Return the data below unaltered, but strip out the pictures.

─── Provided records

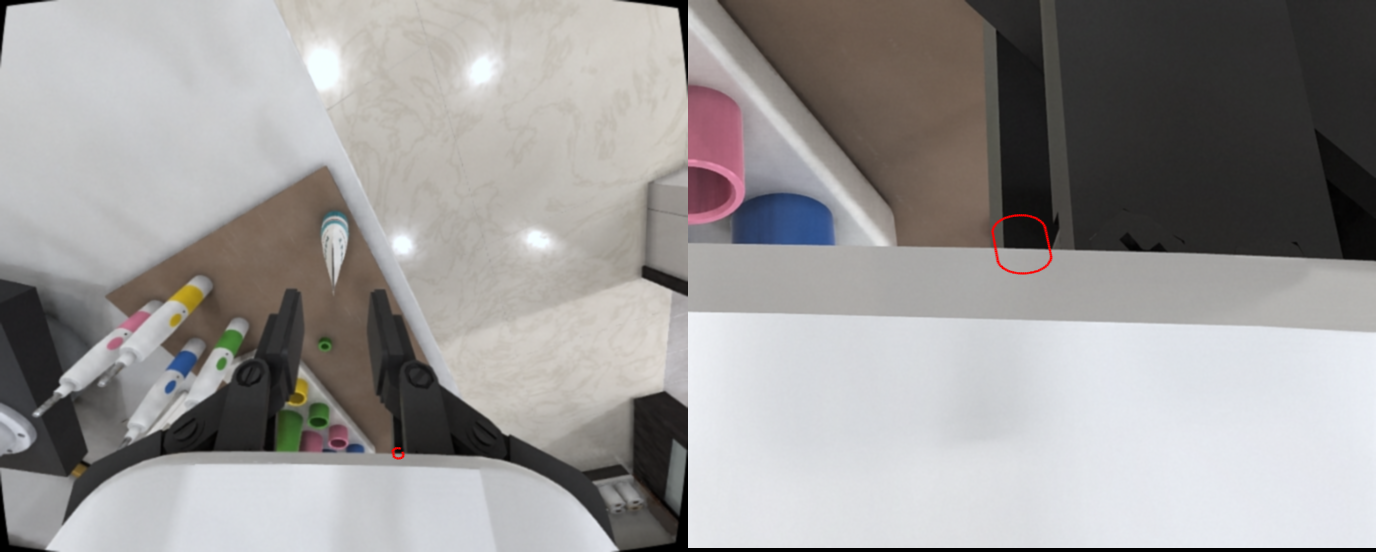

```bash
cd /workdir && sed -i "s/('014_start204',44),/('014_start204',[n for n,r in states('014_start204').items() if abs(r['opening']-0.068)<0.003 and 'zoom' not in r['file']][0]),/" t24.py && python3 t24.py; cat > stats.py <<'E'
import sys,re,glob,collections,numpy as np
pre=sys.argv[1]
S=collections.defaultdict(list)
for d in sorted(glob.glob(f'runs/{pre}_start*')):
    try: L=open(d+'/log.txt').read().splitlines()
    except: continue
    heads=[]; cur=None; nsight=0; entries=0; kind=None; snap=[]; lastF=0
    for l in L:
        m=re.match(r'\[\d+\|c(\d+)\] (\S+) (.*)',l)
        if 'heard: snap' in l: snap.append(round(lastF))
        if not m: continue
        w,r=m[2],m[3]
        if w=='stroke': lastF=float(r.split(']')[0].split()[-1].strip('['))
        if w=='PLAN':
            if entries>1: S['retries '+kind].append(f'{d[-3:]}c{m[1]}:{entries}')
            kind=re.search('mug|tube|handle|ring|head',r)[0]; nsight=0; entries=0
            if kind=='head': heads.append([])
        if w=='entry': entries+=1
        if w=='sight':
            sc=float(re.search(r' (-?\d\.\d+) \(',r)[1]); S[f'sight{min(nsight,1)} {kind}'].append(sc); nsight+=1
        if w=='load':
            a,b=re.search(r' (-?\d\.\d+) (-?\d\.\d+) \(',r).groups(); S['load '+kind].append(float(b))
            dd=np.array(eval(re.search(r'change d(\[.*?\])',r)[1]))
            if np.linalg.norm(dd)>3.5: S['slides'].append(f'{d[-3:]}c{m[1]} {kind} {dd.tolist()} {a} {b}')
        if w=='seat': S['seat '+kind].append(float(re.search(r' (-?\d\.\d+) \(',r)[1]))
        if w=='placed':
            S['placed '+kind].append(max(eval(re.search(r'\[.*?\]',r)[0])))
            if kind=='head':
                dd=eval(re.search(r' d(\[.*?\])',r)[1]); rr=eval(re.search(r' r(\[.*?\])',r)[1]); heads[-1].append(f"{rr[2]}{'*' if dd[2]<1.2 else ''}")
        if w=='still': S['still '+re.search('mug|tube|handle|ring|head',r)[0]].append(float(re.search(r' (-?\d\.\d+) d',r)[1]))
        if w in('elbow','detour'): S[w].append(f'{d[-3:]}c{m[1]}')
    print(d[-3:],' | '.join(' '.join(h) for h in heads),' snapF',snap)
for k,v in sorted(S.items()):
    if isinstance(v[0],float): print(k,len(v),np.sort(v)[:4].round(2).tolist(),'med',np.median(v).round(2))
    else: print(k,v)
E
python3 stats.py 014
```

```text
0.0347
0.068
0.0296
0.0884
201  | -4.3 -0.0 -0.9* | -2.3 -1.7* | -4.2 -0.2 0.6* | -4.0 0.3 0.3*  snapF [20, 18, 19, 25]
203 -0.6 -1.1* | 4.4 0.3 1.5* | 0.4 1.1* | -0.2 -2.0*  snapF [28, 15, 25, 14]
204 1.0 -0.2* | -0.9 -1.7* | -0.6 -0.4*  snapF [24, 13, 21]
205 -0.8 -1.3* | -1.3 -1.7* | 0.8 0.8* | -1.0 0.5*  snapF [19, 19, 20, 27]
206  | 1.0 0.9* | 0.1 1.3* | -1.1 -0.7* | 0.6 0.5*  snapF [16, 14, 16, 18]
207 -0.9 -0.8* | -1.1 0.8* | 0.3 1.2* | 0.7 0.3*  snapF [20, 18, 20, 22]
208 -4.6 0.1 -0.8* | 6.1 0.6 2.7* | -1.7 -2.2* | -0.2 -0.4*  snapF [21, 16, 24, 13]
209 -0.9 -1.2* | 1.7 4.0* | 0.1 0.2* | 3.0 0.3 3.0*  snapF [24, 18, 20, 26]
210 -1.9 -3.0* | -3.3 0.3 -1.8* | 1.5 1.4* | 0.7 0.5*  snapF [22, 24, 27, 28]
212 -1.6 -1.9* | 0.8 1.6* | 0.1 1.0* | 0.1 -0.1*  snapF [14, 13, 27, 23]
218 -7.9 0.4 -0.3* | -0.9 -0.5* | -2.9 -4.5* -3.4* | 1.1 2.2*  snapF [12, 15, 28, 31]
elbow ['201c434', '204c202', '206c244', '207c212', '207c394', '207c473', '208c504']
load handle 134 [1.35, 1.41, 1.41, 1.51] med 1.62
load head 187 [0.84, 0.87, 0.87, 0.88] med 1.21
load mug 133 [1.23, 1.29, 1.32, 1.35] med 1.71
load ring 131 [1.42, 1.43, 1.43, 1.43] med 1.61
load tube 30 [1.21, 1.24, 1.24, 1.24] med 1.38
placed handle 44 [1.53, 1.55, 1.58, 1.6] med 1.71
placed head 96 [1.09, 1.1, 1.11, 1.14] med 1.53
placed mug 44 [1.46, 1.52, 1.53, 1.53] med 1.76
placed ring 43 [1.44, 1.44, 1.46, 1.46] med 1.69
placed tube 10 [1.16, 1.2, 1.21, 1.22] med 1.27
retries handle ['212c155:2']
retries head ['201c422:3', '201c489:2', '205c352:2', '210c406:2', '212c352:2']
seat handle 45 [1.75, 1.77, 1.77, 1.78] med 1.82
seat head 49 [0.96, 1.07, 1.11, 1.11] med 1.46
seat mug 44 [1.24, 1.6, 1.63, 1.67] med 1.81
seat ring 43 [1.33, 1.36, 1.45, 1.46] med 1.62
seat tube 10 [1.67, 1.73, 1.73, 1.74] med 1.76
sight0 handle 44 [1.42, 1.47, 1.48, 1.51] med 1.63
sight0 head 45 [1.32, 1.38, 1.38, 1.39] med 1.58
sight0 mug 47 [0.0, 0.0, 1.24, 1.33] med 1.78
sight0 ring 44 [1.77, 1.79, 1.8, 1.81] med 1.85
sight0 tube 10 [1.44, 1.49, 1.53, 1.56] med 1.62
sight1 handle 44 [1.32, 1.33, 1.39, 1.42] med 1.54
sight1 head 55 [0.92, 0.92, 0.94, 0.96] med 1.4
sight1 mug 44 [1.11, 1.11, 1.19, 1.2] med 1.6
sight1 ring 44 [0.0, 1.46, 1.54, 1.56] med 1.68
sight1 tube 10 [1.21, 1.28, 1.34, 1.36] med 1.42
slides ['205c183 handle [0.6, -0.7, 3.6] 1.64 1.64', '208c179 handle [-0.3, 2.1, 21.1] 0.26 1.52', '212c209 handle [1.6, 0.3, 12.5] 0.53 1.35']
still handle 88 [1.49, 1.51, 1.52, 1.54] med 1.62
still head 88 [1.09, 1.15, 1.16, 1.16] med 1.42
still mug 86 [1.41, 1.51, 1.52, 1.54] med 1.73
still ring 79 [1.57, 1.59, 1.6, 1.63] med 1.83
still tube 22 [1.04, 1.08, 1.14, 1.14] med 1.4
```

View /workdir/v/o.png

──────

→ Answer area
```bash
cd /workdir && sed -i "s/('014_start204',44),/('014_start204',[n for n,r in states('014_start204').items() if abs(r['opening']-0.068)<0.003 and 'zoom' not in r['file']][0]),/" t24.py && python3 t24.py; cat > stats.py <<'E'
import sys,re,glob,collections,numpy as np
pre=sys.argv[1]
S=collections.defaultdict(list)
for d in sorted(glob.glob(f'runs/{pre}_start*')):
    try: L=open(d+'/log.txt').read().splitlines()
    except: continue
    heads=[]; cur=None; nsight=0; entries=0; kind=None; snap=[]; lastF=0
    for l in L:
        m=re.match(r'\[\d+\|c(\d+)\] (\S+) (.*)',l)
        if 'heard: snap' in l: snap.append(round(lastF))
        if not m: continue
        w,r=m[2],m[3]
        if w=='stroke': lastF=float(r.split(']')[0].split()[-1].strip('['))
        if w=='PLAN':
            if entries>1: S['retries '+kind].append(f'{d[-3:]}c{m[1]}:{entries}')
            kind=re.search('mug|tube|handle|ring|head',r)[0]; nsight=0; entries=0
            if kind=='head': heads.append([])
        if w=='entry': entries+=1
        if w=='sight':
            sc=float(re.search(r' (-?\d\.\d+) \(',r)[1]); S[f'sight{min(nsight,1)} {kind}'].append(sc); nsight+=1
        if w=='load':
            a,b=re.search(r' (-?\d\.\d+) (-?\d\.\d+) \(',r).groups(); S['load '+kind].append(float(b))
            dd=np.array(eval(re.search(r'change d(\[.*?\])',r)[1]))
            if np.linalg.norm(dd)>3.5: S['slides'].append(f'{d[-3:]}c{m[1]} {kind} {dd.tolist()} {a} {b}')
        if w=='seat': S['seat '+kind].append(float(re.search(r' (-?\d\.\d+) \(',r)[1]))
        if w=='placed':
            S['placed '+kind].append(max(eval(re.search(r'\[.*?\]',r)[0])))
            if kind=='head':
                dd=eval(re.search(r' d(\[.*?\])',r)[1]); rr=eval(re.search(r' r(\[.*?\])',r)[1]); heads[-1].append(f"{rr[2]}{'*' if dd[2]<1.2 else ''}")
        if w=='still': S['still '+re.search('mug|tube|handle|ring|head',r)[0]].append(float(re.search(r' (-?\d\.\d+) d',r)[1]))
        if w in('elbow','detour'): S[w].append(f'{d[-3:]}c{m[1]}')
    print(d[-3:],' | '.join(' '.join(h) for h in heads),' snapF',snap)
for k,v in sorted(S.items()):
    if isinstance(v[0],float): print(k,len(v),np.sort(v)[:4].round(2).tolist(),'med',np.median(v).round(2))
    else: print(k,v)
E
python3 stats.py 014
```

```text
0.0347
0.068
0.0296
0.0884
201  | -4.3 -0.0 -0.9* | -2.3 -1.7* | -4.2 -0.2 0.6* | -4.0 0.3 0.3*  snapF [20, 18, 19, 25]
203 -0.6 -1.1* | 4.4 0.3 1.5* | 0.4 1.1* | -0.2 -2.0*  snapF [28, 15, 25, 14]
204 1.0 -0.2* | -0.9 -1.7* | -0.6 -0.4*  snapF [24, 13, 21]
205 -0.8 -1.3* | -1.3 -1.7* | 0.8 0.8* | -1.0 0.5*  snapF [19, 19, 20, 27]
206  | 1.0 0.9* | 0.1 1.3* | -1.1 -0.7* | 0.6 0.5*  snapF [16, 14, 16, 18]
207 -0.9 -0.8* | -1.1 0.8* | 0.3 1.2* | 0.7 0.3*  snapF [20, 18, 20, 22]
208 -4.6 0.1 -0.8* | 6.1 0.6 2.7* | -1.7 -2.2* | -0.2 -0.4*  snapF [21, 16, 24, 13]
209 -0.9 -1.2* | 1.7 4.0* | 0.1 0.2* | 3.0 0.3 3.0*  snapF [24, 18, 20, 26]
210 -1.9 -3.0* | -3.3 0.3 -1.8* | 1.5 1.4* | 0.7 0.5*  snapF [22, 24, 27, 28]
212 -1.6 -1.9* | 0.8 1.6* | 0.1 1.0* | 0.1 -0.1*  snapF [14, 13, 27, 23]
218 -7.9 0.4 -0.3* | -0.9 -0.5* | -2.9 -4.5* -3.4* | 1.1 2.2*  snapF [12, 15, 28, 31]
elbow ['201c434', '204c202', '206c244', '207c212', '207c394', '207c473', '208c504']
load handle 134 [1.35, 1.41, 1.41, 1.51] med 1.62
load head 187 [0.84, 0.87, 0.87, 0.88] med 1.21
load mug 133 [1.23, 1.29, 1.32, 1.35] med 1.71
load ring 131 [1.42, 1.43, 1.43, 1.43] med 1.61
load tube 30 [1.21, 1.24, 1.24, 1.24] med 1.38
placed handle 44 [1.53, 1.55, 1.58, 1.6] med 1.71
placed head 96 [1.09, 1.1, 1.11, 1.14] med 1.53
placed mug 44 [1.46, 1.52, 1.53, 1.53] med 1.76
placed ring 43 [1.44, 1.44, 1.46, 1.46] med 1.69
placed tube 10 [1.16, 1.2, 1.21, 1.22] med 1.27
retries handle ['212c155:2']
retries head ['201c422:3', '201c489:2', '205c352:2', '210c406:2', '212c352:2']
seat handle 45 [1.75, 1.77, 1.77, 1.78] med 1.82
seat head 49 [0.96, 1.07, 1.11, 1.11] med 1.46
seat mug 44 [1.24, 1.6, 1.63, 1.67] med 1.81
seat ring 43 [1.33, 1.36, 1.45, 1.46] med 1.62
seat tube 10 [1.67, 1.73, 1.73, 1.74] med 1.76
sight0 handle 44 [1.42, 1.47, 1.48, 1.51] med 1.63
sight0 head 45 [1.32, 1.38, 1.38, 1.39] med 1.58
sight0 mug 47 [0.0, 0.0, 1.24, 1.33] med 1.78
sight0 ring 44 [1.77, 1.79, 1.8, 1.81] med 1.85
sight0 tube 10 [1.44, 1.49, 1.53, 1.56] med 1.62
sight1 handle 44 [1.32, 1.33, 1.39, 1.42] med 1.54
sight1 head 55 [0.92, 0.92, 0.94, 0.96] med 1.4
sight1 mug 44 [1.11, 1.11, 1.19, 1.2] med 1.6
sight1 ring 44 [0.0, 1.46, 1.54, 1.56] med 1.68
sight1 tube 10 [1.21, 1.28, 1.34, 1.36] med 1.42
slides ['205c183 handle [0.6, -0.7, 3.6] 1.64 1.64', '208c179 handle [-0.3, 2.1, 21.1] 0.26 1.52', '212c209 handle [1.6, 0.3, 12.5] 0.53 1.35']
still handle 88 [1.49, 1.51, 1.52, 1.54] med 1.62
still head 88 [1.09, 1.15, 1.16, 1.16] med 1.42
still mug 86 [1.41, 1.51, 1.52, 1.54] med 1.73
still ring 79 [1.57, 1.59, 1.6, 1.63] med 1.83
still tube 22 [1.04, 1.08, 1.14, 1.14] med 1.4
```

View /workdir/v/o.png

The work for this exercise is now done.